- Чужая жена и муж под кроватью
- Based on: Another Man's Wife and a Husband Under the Bed by Fyodor Dostoevsky
- Screenplay by: Vladimir Valutskiy
- Directed by: Vitaly Melnikov
- Starring: Oleg Tabakov Oleg Yefremov Marina Neyolova Nikolai Burlyayev Stanislav Sadalsky Marina Shimanskaya
- Music by: Timur Kogan
- Country of origin: Soviet Union
- Original language: Russian

Production
- Running time: 64 minutes

Original release
- Release: 1984

= Another Man's Wife and a Husband Under the Bed (film) =

Another Man's Wife and a Husband Under the Bed (Чужая жена и муж под кроватью) is a 1984 Soviet TV comedy film directed by Vitaly Melnikov. It is based on the 1848 story by Fyodor Dostoevsky of the same name.

== Plot ==
The film is a vaudevillian story about a solid, venerable, jealous husband (Oleg Tabakov) who is searching for his frivolous wife (Marina Shimanskaya).

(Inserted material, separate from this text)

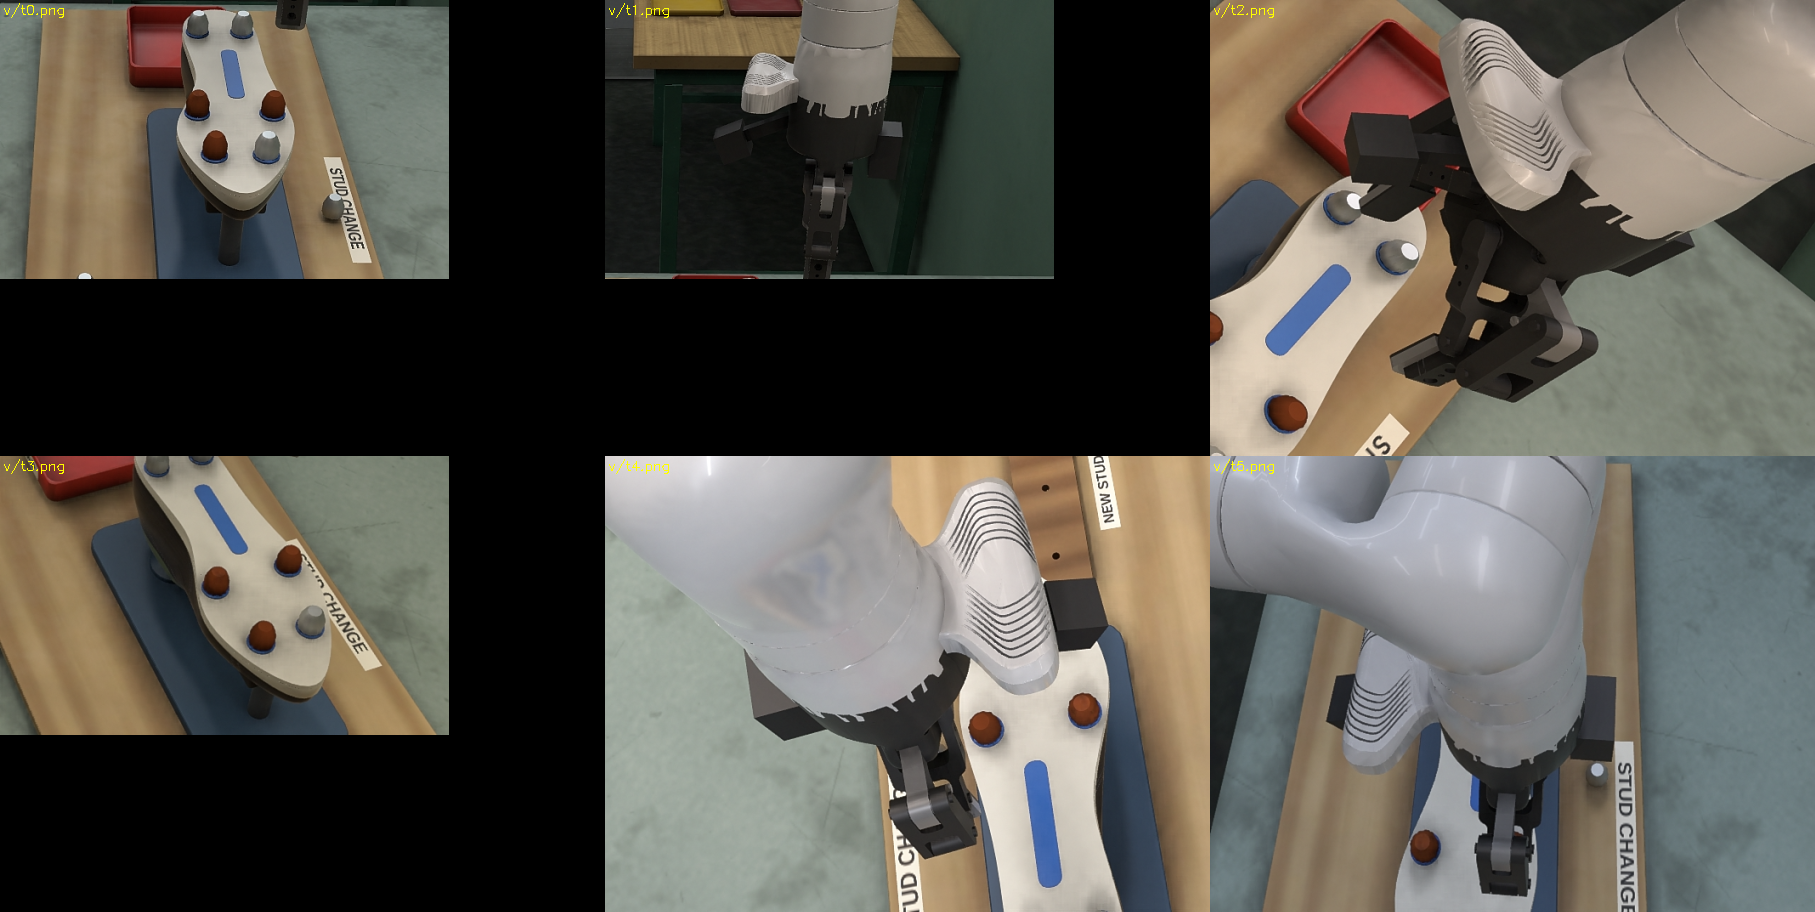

He winds up in someone else's apartment, and finds himself under the bed of an unknown woman (Marina Neyolova). He shares the hiding place with an unknown man (Stanislav Sadalsky), who is also there by accident.

== Cast ==

- Oleg Tabakov - Ivan Andreyevich
- Oleg Yefremov - Alexander Dem'yanovich
- Marina Neyolova - Lisa
- Nikolai Burlyayev - Tvorogov
- Stanislav Sadalsky - Unknown man under the bed
- Marina Shimanskaya - Glafira Petrovna
- Yuri Bogatyryov - Bobynitsyn
- Gali Abajdulov - an actor in the opera
- Yu Volyn - janitor
- Tatyana Zakharova - servant of Ivan Andreyevich and Glafira Petrovna
- Valentina Muradova - salon hostess
- Marina Razhdyestvenskaya - Yefrosinya, servant of Alexander and Lizanka Dem'yanovich
- Elena Rubin - opera actress
- Stanislav Sadalsky - an actor in the opera
- Leonid Tikhomirov - Serge
- Tatiana Tolubeeva - companion of Serge

== Crew ==

- Screenplay - Vladimir Valutskiy
- Director - Vitaly Melnikov
- Director of photography - Yuri Veksler
- Production design - Isaac Kaplan
- Music - Timur Kogan
- Sound engineer - Asya Zvereva
- Symphony Orchestra of the Leningrad State Small Opera Theatre
 Conductor - Timur Kogan
- Editors - Haley Elken, Palechek Constantine
- Director group - Vladimir Korolev, Vladimir Sitnik, V. Belov, Buzyan T., M. Ivanov
- Operator - A. Nasyrov
- Installation - Zenaida Scheunemann
- Makeup - O. Smirnova
- Costumes - Irina Kaverzinoy
- Combined shooting:
 operator - A. Torgovkin
 Painter - Victor Okovity
- Decorators - T. Voronkov
- Assistant costume designer - Vladimir Volyn
- Operator group - Alexander Korneev, A. Jankowski
- Master prop - S. Gorodnichenko
- Master light - SE Stepanov
- Administrative unit - A. N., L. Petrov
- The film is based on the film Shostka production association "Svema."

== Filming ==
According to Vitaly Melnikov, everyone had fun making the movie. The only difficulty was getting from under the antique bed which could've collapsed anytime, so Stanislav Sadalsky had to stay down there. He was then joined by Oleg Tabakov, and during pauses both of them simply fell asleep. Yuri Bogatyryov had only one free day, so he invented his costume and changed closes on the way from Moscow to Leningrad, thus upon arrival everyone witnessed a 19th-century nobleman casually walking out of a Soviet train.

== Critics ==
Writer Yevgeni Popov called the original story "an amusingly talented, funny, light, playful thing" written by a "then-lad Dostoevsky", and noted that a significant part of future absurdists such as Daniil Kharms or Nikolay Oleynikov owed him. Popov also recommended to watch the movie, highlighting the acting and Oleg Yefremov's work in particular. "Usually such a severe man flexing his jaw muscles, here he appears as an elderly relaxed gentleman".